OK I'll try to dumb it down a shade but if you don't have an intermediate vocabulary, I hardly think you are prepared to engage in a discussion about universal theories.
This is as simple as it gets. The term chaos, as used in classical chaos theory means: any given input in a system will have a completely random output. For example, the game 'plinko' on Price is Right. A chaos theorist would say that if you put the chip in a certain slot at the top, the prize you'd win at the bottom is completly unpredictable and random because subsequent chips placed in the same slot don't always wind up in the same prize at the bottom and even if it does, it could take a completely different path to get there. Faced with the apparent randomness and complexity, a chaos theorist simply gives up and chalks it all up to 'chaos' and goes and gets stoned.

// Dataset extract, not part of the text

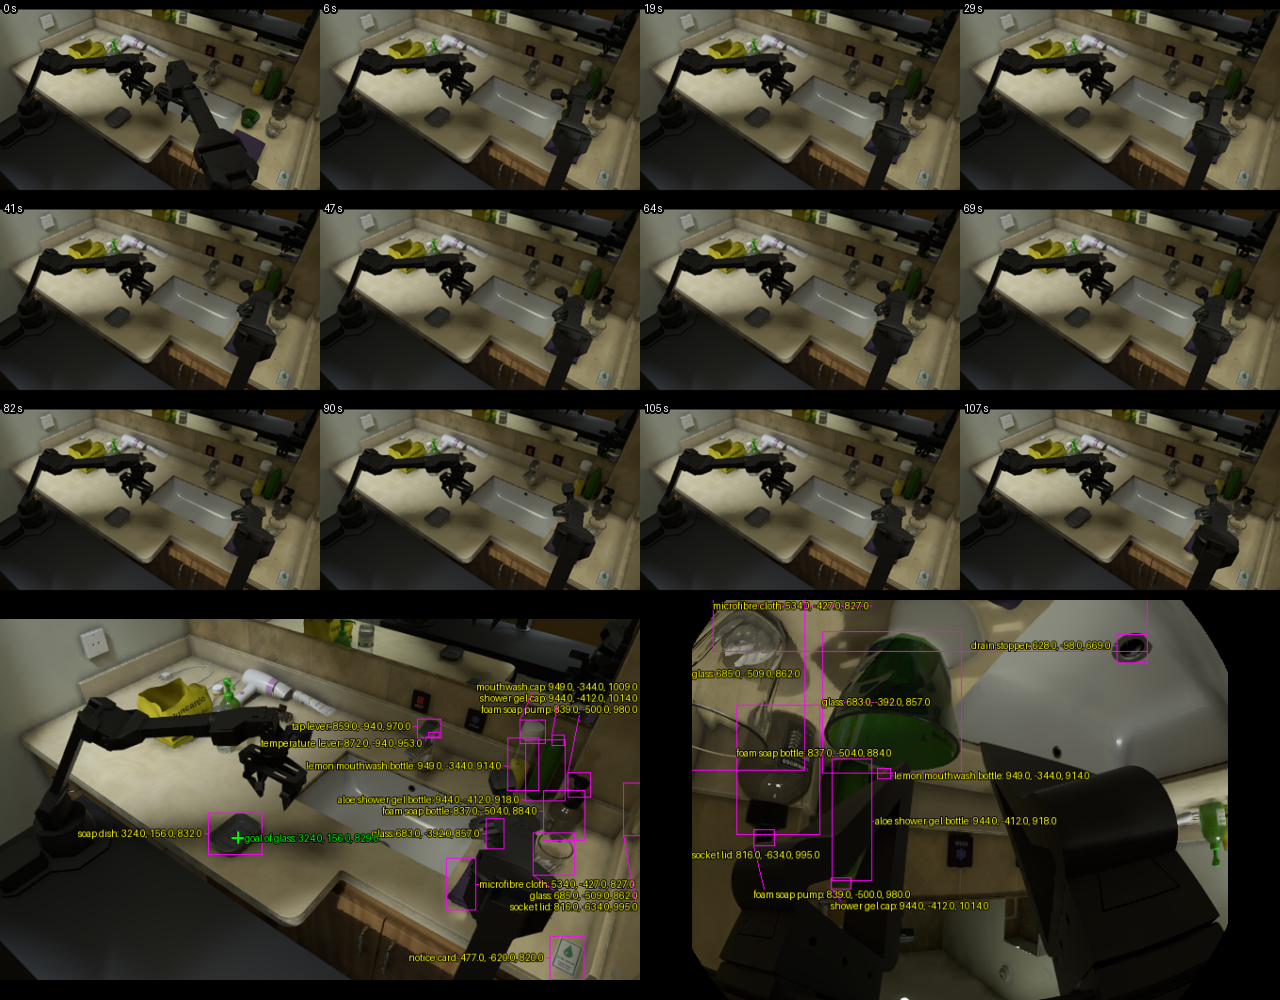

Actually, my Plinko example is excellent because each pin on the Plinko board would represent an 'event' in real life. These events could be choices made or actions taken by 3rd parties that change the course of the chip by a little or alot. Combined with the starting point of the chip and gravity and many other things (even altitude and barometric pressure), the parameters guiding the chip's travel begin to take shape. Enter the mathmetician (or any logical person for that matter). They would say that the chip's travel is guided entirely by physical forces, some of these forces we cant even completly understand or explain and some we may not even know about yet but they are there, guiding the chip. By taking precise measurements and running multiple tests, the mathmetician could predict with reasonable accuracy where the chip would wind up. Discrepancies in the result are explained by unknown forces that have yet to be identified, negligable forces that were left out on purpose like lunar gravity acting on the chip and negligable forces that are undefined or unknown (butterflies in Tahiti flapping their wings) and so forth.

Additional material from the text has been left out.